Stay out of Peoria, IL.

No, really. That guy in the YouTube clip? He’d fit right in.

I’ve never really noticed a difference in quality, but slightly on topic: I’ve noticed that one of the Buffalo news stations really goes the extra mile to find local connections to national stories. Sometimes it makes sense, but at other times it’s like they scrape the bottom of the barrel for a tie in. I don’t usually watch much tv on vacation, so perhaps it happens a lot in other areas too.

We put on the one channel an antenna receives here the first night we arrived in Big Podunk, TX. The big story was a disease infecting one local horse breeder’s stock. The rest was mostly road closures/construction. The message was pretty much - want news? Move to Houston!

I agree when I travel, it’s wierd seeing other local newscasters. I’ve become most accustomed to Detroit’s and Chicago’s, so I’m used to fairly sophisticated broadcasts. When I was in Lawrence, KS for work a couple years ago, it seemed almost every on-air personality was on par with that poor guy in the clip.

By the way, when the guy in the clip finally delivered the titular line (“Boom goes the dynamite!”), I felt like someone actually punched me in the gut-- it was so horrible!

Worst Damn Sports Show, Period! :smiley:

I’m from Boston, so that’s my standard. It’s good, although the old UPN affiliate was a little lame. Chicago always seemed fine, although I could never get over the late night news at 9. I couldn’t watch the local stations out of Sacramento when I live in Davis. It was awful in comparison.

Wichita?!

I worked in Wichita television for a number of years (production), and always thought the whole lot rather pedestrian (though it made for some great Christmas tapes). But then, I saw little or nothing of what our “peer group” was doing, so maybe this is a case of the mundane being exceptional.

Steve Doocey and Gregg Jarrett of Fox News both worked in Wichita. 'Nuf said.

When we first moved here to Las Vegas, we thought, “Geez, what terrible drivers they have here!” This was because every newscast seemed to cover nothing but auto accidents. Then it dawned on us - there really wasn’t much other news to cover here.

Since then the city has grown and now, sadly, Las Vegas has the same numbers of murders, robberies, political scandals and other “big city” news items to cover.
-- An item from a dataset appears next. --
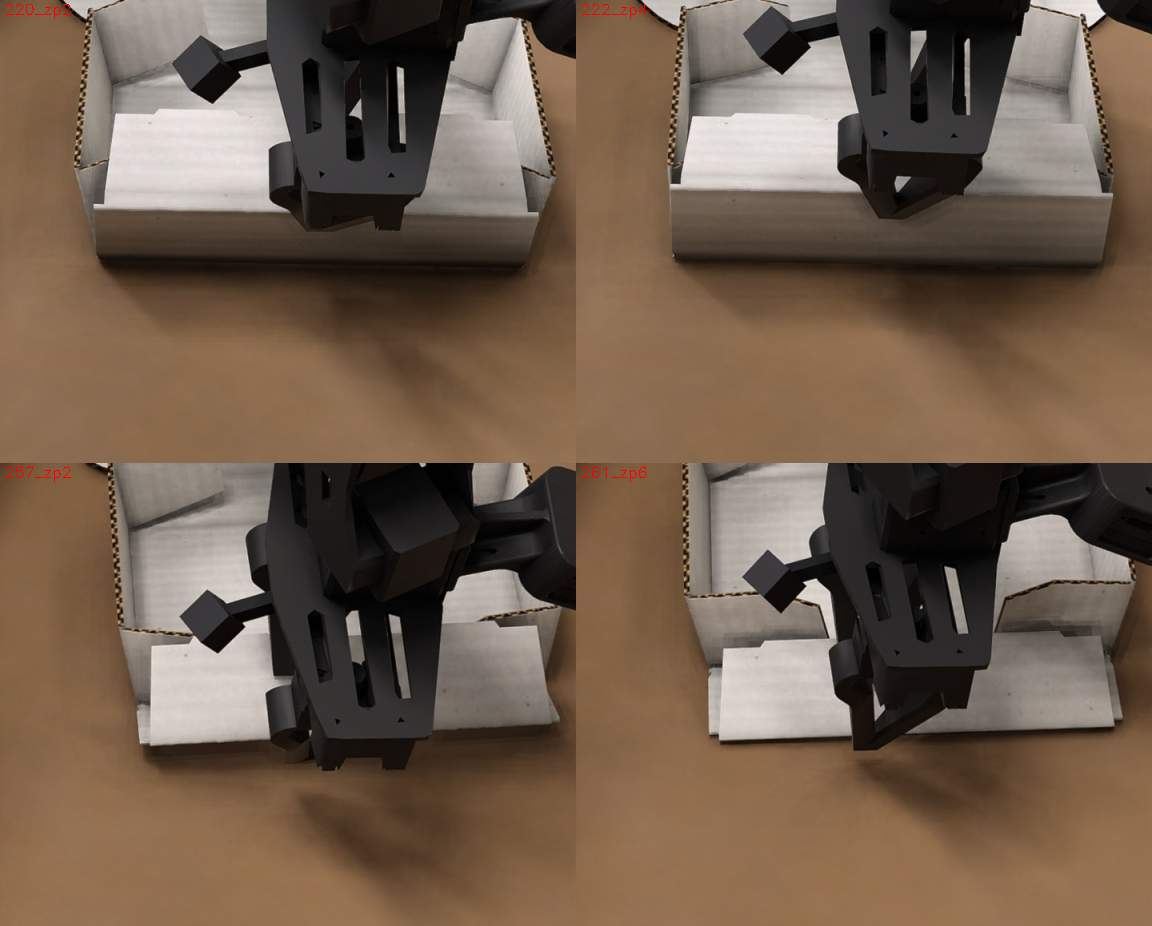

The newscasts are actually pretty good, but of late they seemed to have either fired or moved almost every newscaster on every station in the past few weeks! Not quite sure the reasons, but few of the “older” newscasters are still in the same time slots.

Still, compared to LA, the Las Vegas newscasts are just as good if not better.

Germany has gotten better, but in the old days, they had to be the most boring newscasts in the world. Their national newscasts consisted of one talking head, speaking in a monotone, with the occasional picture (not film clip) of some news event. They could have announced the impending end of the world and it still would have put you to sleep.